I pass through Clementi Mall on my way to and from work everyday but have never really ventured past the Mall to explore the little provision shops, coffeeshops, much less get acquainted with the vibe of the place beyond the mall. Imagine my pleasant surprise when I found this Chinese vegetarian coffeeshop stall tucked just a short distance away from the Mall whilst looking for an organic healthfood shop around the same area last Sunday.
Being just 1 – 2 minutes walking distance from Clementi MRT, I decided to give Tian En Vegetarian Food a go for a weeknight dinner.
When I arrived, I was greeted by the sight of a queue! Which actually put me to relief quite some as I believed this must be a testament to their standards since there weren’t many people at the other stalls.
It’s kind of hard to explain how to tell if a cai fan* stall does good food or not. But really, just a quick glance and you should be able to tell how interesting, how properly cooked, or how fresh the spread of dishes are at the time.
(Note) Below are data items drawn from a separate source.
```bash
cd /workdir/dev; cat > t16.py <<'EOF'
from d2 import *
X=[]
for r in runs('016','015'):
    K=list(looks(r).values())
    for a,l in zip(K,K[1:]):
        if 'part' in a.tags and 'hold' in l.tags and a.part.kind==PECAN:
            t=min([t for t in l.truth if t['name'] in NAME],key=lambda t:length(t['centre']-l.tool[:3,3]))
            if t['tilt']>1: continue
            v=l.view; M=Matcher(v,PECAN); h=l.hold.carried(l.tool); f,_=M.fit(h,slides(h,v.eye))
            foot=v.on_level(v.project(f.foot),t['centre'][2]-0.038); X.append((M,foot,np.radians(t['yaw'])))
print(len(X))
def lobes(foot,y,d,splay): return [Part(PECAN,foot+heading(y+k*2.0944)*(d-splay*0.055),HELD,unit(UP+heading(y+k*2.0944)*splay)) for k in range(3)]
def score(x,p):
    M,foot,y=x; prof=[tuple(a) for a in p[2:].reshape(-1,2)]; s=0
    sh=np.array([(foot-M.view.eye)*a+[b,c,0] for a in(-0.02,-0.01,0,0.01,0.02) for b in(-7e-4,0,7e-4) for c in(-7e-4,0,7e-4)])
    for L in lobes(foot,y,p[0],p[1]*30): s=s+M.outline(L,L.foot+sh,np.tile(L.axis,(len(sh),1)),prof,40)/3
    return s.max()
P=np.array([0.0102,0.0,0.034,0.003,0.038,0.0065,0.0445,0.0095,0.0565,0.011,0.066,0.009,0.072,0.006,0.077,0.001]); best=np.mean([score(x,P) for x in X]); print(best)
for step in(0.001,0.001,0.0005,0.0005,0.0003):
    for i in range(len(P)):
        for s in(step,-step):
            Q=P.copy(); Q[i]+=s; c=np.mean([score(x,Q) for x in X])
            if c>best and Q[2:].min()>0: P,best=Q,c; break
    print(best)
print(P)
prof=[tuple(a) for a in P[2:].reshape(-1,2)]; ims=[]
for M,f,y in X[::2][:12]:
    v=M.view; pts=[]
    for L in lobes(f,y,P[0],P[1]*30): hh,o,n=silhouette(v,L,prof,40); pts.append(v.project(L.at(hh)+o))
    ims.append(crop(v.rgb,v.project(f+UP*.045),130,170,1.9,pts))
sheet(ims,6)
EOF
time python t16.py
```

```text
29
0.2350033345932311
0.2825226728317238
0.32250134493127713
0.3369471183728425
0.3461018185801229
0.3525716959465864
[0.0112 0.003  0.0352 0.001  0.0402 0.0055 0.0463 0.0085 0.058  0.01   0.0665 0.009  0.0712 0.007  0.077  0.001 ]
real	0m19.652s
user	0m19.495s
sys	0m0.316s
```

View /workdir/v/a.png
By 7+pm when I arrived, there was a good spread of leafy greens, mock meats, tofu, curried and saucy dishes as well as more simply seasoned dishes. Looks like they’re just getting ready for the dinner crowd! Good thing it wasn’t crowded either and seats were easy to find.
I‘m a creature of habit, and always like my vegetarian/vegan beehoon + dishes. And I’m always ordering a curried veg, one simple green veg dish and one protein dish which feels like a most balanced combination to me.
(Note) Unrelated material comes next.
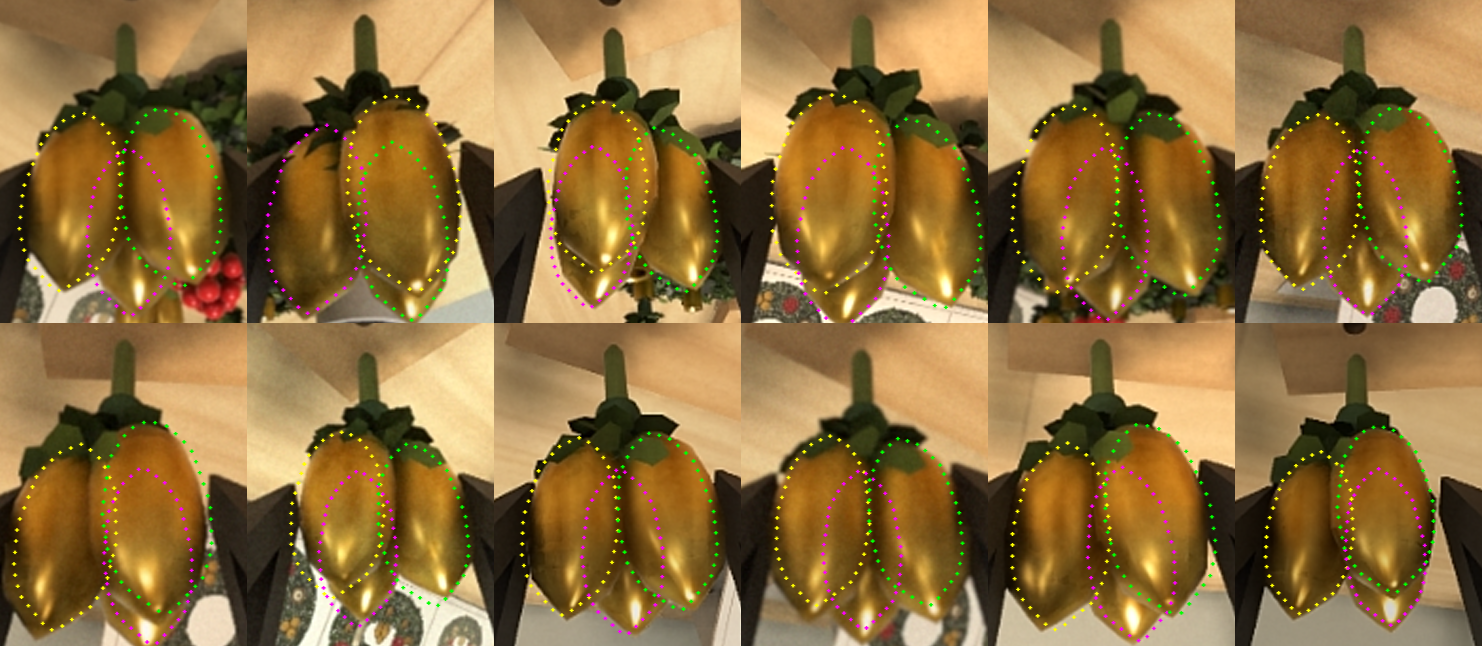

What immediately struck me was the strange gray tinge to the beehoon. Next thing I noticed was that everything on my plate was positively glistening, so gives me the impression that they are not shy in using oil to cook dishes. So here’s my review of the dishes I chose:
Beehoon — really moist and doesn’t feel dry when you have a mouthful of it unlike beehoon I’ve had from other vegen food stalls. It was also very flavorful. While that’s a plus, it also appears quite well coated with oil. If flavor is the most important to you though, I’d say definitely go for it!
Curry Veg — the curry veg here definitely tasted more rich and heavy. The gravy was also a darker brown rather than orange, and I somehow felt that it lacked that milky coconut milk taste reminiscent of curry veg/ sayur lodeh. This wasn’t necessarily a poor dish, rather a different sort. It also consisted predominantly of cabbage, long beans and beancurd (not taupok).
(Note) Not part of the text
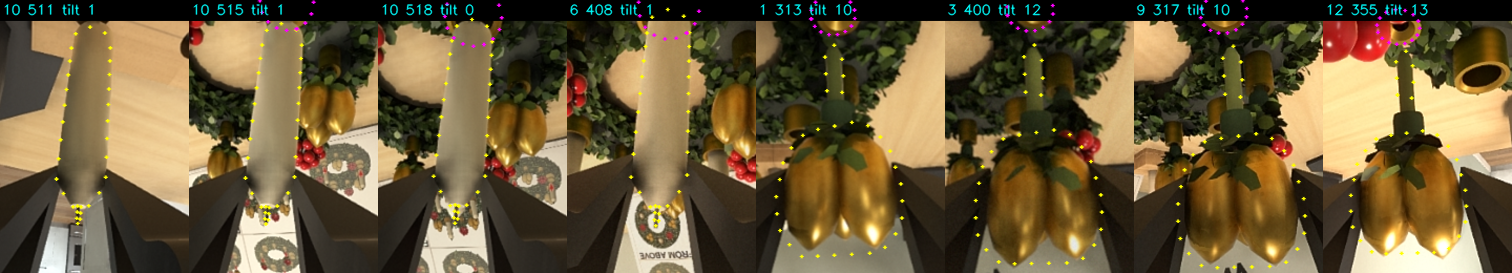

Okra and Long Beans — while simply seasoned veggie dishes may seem like a no-brainer on first sight, I find they do require some skill and technique to do right. Timing and high heat is key to making sure the veggies are cooked just right, do not become soggy and retain their vibrant green. Here, I find the veggies met these requirements plus they were flavored with galangal, which was a welcoming sign as it tells me the stallowners know how to rely on herbs for flavor rather than turn to MSG and other refined seasonings not so good for health!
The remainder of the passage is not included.